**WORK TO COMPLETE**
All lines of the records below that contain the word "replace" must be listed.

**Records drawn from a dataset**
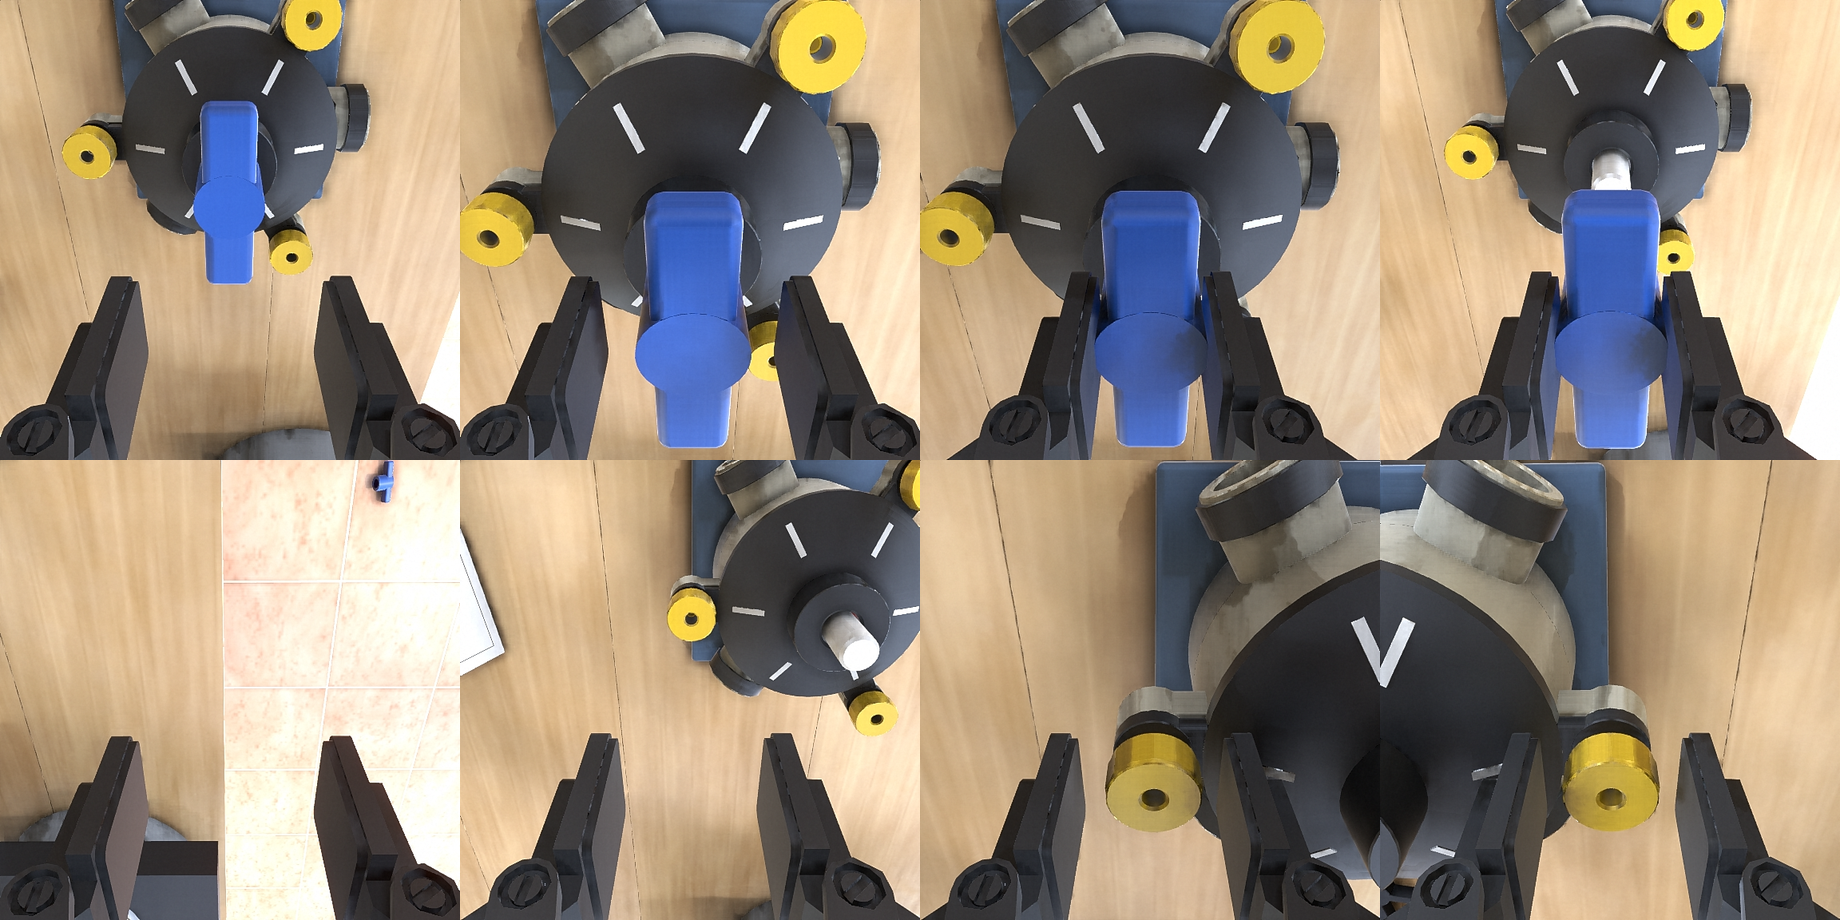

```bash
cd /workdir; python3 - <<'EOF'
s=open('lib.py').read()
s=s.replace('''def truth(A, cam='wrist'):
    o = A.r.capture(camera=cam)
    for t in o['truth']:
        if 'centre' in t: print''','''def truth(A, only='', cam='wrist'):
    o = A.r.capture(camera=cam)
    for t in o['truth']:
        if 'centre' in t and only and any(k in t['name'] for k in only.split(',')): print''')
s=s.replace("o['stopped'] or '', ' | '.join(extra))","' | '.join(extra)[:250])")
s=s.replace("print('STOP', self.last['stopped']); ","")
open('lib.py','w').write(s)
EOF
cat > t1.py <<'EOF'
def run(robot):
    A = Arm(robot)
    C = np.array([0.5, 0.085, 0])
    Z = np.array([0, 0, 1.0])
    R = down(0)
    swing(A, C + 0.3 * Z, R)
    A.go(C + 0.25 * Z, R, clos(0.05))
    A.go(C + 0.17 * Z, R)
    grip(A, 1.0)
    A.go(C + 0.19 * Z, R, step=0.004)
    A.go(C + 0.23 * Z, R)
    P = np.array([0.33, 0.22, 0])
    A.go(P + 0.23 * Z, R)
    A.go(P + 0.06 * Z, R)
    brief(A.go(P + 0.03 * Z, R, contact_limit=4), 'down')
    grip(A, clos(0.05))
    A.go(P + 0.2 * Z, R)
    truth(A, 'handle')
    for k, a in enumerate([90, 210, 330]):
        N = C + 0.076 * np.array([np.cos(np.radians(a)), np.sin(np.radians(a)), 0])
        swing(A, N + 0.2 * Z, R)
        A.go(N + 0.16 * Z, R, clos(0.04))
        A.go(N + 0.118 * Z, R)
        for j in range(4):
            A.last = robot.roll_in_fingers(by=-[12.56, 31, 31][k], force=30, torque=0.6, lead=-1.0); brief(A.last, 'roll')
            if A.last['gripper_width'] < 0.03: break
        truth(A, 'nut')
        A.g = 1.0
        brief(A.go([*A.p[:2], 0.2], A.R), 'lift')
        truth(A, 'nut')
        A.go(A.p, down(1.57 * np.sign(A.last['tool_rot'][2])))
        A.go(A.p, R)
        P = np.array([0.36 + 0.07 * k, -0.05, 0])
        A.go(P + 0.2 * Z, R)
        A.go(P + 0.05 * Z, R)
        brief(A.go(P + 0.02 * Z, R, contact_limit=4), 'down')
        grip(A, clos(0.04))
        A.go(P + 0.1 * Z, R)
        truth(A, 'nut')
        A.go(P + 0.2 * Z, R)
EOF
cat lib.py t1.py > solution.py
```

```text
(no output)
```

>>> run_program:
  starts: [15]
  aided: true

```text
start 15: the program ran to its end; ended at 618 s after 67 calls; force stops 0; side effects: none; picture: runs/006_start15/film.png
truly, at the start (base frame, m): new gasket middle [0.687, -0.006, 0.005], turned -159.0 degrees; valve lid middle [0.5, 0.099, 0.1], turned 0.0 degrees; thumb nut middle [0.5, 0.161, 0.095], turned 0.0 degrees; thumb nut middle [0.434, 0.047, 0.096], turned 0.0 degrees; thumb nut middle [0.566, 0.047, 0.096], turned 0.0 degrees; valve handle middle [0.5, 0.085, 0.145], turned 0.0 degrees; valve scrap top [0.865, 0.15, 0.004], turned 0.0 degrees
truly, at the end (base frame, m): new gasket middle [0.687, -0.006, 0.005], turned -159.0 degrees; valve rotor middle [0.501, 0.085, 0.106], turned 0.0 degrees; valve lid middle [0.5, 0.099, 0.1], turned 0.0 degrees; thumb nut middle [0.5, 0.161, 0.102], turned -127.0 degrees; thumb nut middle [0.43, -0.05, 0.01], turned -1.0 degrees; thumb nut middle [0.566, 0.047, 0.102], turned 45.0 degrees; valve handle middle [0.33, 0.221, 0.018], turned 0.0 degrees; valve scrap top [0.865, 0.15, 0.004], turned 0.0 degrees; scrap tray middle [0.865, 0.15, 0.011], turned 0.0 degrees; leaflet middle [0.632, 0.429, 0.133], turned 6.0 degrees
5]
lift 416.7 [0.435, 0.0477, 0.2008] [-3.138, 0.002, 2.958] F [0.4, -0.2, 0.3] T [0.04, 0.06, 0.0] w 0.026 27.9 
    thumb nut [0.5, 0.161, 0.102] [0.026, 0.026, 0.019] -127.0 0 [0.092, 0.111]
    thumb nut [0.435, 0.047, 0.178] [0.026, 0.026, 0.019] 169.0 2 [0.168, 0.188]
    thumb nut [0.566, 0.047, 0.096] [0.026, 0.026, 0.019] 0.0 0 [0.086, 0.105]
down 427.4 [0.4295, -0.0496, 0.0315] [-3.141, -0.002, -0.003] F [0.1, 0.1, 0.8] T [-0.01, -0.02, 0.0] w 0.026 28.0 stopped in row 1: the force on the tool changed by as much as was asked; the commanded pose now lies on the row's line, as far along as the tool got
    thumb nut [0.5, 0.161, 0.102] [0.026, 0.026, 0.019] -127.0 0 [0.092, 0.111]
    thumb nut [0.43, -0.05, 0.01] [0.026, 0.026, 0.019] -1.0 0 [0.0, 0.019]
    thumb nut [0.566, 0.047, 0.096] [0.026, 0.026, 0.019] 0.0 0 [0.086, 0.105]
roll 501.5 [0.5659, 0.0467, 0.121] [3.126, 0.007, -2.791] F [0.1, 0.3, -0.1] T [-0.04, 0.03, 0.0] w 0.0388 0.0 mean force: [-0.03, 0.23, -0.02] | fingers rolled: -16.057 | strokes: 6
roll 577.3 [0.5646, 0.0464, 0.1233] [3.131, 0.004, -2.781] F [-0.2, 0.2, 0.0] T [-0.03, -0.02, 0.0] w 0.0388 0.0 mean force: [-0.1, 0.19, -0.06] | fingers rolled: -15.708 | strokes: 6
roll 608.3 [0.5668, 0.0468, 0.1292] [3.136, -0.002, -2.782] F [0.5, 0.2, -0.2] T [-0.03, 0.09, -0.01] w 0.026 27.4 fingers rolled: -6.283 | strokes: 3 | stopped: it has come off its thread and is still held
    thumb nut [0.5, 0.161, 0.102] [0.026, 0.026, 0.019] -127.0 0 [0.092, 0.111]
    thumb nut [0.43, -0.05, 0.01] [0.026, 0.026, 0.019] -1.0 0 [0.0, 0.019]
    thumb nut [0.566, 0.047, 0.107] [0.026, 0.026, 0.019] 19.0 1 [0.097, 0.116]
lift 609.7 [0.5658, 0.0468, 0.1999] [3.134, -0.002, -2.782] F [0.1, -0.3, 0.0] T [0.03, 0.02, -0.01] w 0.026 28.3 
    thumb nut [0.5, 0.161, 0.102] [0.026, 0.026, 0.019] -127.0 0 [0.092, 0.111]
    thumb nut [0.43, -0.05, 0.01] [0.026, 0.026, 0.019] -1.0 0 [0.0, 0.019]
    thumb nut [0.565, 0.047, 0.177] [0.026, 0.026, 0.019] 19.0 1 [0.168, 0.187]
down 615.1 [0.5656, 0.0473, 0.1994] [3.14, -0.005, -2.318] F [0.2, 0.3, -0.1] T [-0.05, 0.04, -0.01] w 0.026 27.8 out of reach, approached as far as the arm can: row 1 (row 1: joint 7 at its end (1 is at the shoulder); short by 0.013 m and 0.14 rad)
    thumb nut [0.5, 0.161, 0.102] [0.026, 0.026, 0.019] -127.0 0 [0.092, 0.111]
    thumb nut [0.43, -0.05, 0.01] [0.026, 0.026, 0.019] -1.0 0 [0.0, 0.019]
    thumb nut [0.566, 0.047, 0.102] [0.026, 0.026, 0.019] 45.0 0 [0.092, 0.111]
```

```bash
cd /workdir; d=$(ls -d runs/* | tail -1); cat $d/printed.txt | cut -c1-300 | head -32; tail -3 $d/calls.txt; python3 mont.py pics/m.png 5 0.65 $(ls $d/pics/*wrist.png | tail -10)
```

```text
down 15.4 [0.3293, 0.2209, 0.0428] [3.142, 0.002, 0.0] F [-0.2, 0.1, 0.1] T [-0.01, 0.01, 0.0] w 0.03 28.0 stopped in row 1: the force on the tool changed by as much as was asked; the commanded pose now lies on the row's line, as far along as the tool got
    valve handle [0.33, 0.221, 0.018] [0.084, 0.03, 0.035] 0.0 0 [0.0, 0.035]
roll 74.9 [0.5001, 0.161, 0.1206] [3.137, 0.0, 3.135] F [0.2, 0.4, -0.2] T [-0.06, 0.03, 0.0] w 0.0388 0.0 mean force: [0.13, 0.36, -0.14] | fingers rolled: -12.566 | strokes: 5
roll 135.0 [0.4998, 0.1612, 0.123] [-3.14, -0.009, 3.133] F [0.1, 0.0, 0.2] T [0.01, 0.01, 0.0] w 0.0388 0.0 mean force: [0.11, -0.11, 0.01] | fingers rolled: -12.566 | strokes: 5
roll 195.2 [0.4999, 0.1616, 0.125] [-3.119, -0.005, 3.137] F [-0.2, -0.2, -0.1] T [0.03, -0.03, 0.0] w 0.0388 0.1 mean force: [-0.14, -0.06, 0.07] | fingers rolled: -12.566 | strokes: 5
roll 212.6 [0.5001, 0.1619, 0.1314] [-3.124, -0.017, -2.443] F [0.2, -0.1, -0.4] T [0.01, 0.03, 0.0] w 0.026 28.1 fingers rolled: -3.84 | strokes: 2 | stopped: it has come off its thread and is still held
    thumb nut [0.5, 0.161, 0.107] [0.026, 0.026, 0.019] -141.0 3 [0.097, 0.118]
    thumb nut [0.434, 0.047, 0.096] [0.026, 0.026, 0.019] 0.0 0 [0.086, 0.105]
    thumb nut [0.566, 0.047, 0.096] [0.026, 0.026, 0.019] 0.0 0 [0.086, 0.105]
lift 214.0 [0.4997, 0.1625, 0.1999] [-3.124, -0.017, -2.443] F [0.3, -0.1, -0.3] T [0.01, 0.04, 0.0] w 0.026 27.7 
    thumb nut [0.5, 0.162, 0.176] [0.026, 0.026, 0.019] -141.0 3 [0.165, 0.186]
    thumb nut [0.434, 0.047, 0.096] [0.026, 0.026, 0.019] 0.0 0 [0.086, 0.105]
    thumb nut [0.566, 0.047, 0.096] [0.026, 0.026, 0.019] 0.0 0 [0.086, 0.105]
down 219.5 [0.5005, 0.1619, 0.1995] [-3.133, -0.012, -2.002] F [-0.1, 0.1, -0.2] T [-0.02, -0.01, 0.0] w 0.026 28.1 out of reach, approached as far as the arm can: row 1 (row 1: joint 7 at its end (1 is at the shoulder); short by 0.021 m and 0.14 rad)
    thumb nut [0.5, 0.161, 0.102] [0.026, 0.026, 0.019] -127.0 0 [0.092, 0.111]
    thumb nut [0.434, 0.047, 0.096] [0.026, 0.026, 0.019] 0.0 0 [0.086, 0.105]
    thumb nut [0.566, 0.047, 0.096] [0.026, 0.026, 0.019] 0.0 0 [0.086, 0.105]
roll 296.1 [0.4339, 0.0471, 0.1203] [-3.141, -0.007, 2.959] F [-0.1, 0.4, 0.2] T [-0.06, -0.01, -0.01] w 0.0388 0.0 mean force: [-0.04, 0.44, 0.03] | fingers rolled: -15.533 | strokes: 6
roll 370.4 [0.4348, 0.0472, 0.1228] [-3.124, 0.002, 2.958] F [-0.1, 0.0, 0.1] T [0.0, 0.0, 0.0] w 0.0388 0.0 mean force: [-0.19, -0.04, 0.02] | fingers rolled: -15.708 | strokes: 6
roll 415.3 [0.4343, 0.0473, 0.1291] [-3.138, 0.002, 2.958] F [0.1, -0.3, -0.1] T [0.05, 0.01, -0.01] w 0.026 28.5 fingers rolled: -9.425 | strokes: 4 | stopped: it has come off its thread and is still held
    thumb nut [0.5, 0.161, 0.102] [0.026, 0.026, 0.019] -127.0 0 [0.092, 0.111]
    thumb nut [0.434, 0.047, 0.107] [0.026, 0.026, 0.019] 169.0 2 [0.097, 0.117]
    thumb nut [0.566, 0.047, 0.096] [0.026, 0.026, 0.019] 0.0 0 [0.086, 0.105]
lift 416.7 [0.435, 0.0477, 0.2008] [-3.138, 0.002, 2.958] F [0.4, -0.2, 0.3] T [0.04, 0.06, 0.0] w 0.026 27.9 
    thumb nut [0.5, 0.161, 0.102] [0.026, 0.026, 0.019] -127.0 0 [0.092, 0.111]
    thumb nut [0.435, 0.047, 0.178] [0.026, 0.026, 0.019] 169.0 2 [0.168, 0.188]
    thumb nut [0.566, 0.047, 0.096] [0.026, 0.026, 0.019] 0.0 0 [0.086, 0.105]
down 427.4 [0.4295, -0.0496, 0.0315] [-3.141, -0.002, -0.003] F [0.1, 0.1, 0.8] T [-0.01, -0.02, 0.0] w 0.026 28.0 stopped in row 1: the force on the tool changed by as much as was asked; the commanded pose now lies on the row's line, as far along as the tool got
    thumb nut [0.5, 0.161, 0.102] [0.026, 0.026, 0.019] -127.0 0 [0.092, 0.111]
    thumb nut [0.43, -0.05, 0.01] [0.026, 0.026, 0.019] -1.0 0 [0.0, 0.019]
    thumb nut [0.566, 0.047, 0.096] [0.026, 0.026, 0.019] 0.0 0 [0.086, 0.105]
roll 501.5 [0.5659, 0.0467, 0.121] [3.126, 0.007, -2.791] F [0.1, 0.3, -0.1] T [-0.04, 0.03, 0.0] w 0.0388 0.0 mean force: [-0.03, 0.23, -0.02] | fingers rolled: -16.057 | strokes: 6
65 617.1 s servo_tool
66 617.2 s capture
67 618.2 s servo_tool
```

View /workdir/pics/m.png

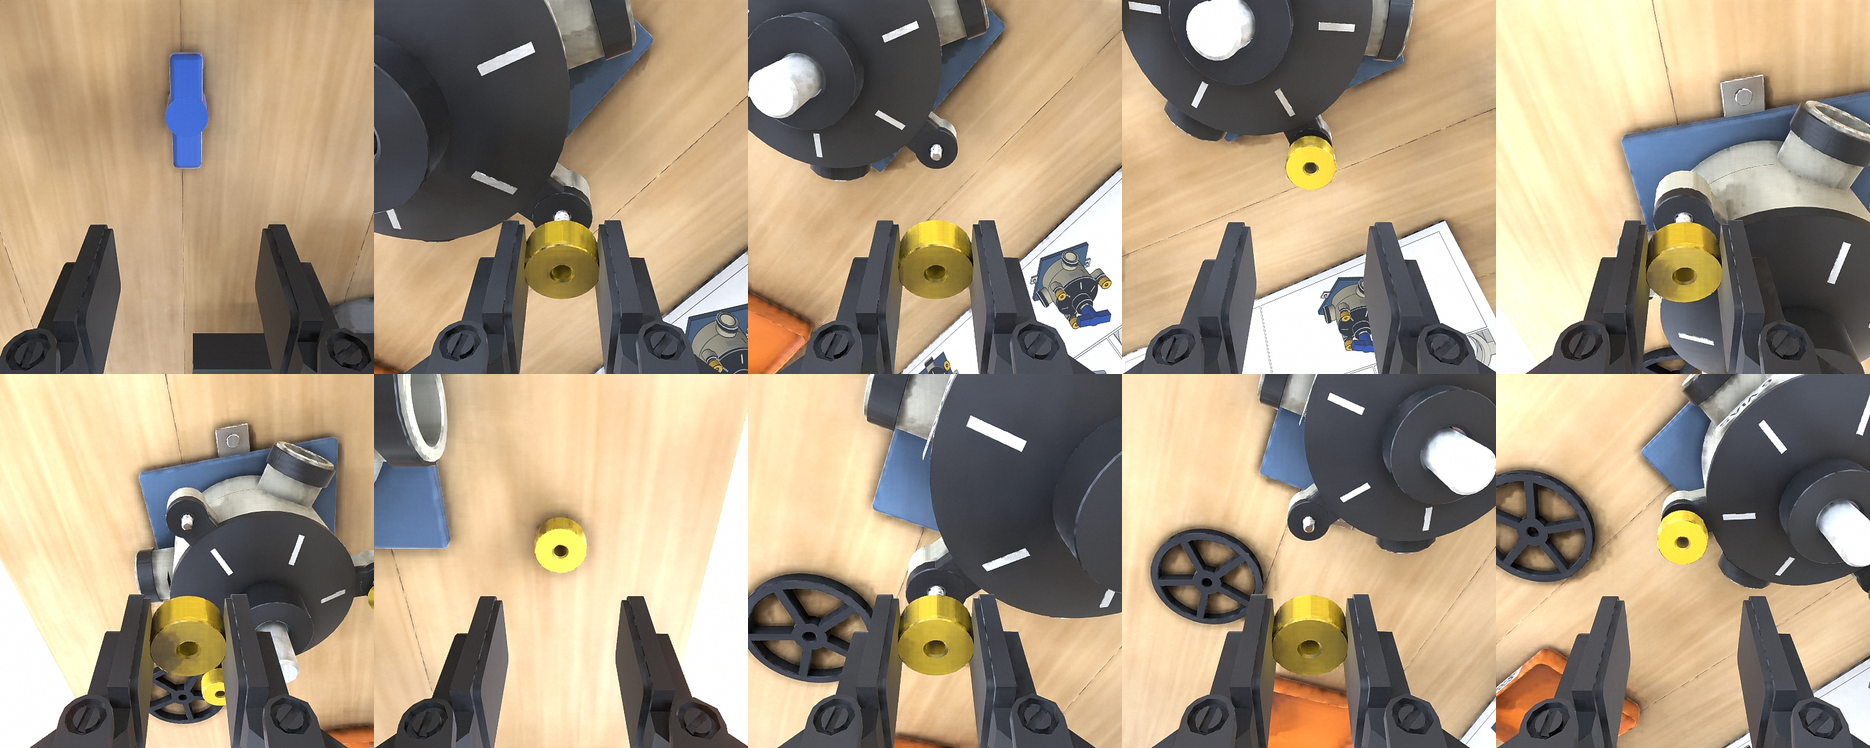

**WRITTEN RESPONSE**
s=s.replace('''def truth(A, cam='wrist'):
s=s.replace("o['stopped'] or '', ' | '.join(extra))","' | '.join(extra)[:250])")
s=s.replace("print('STOP', self.last['stopped']); ","")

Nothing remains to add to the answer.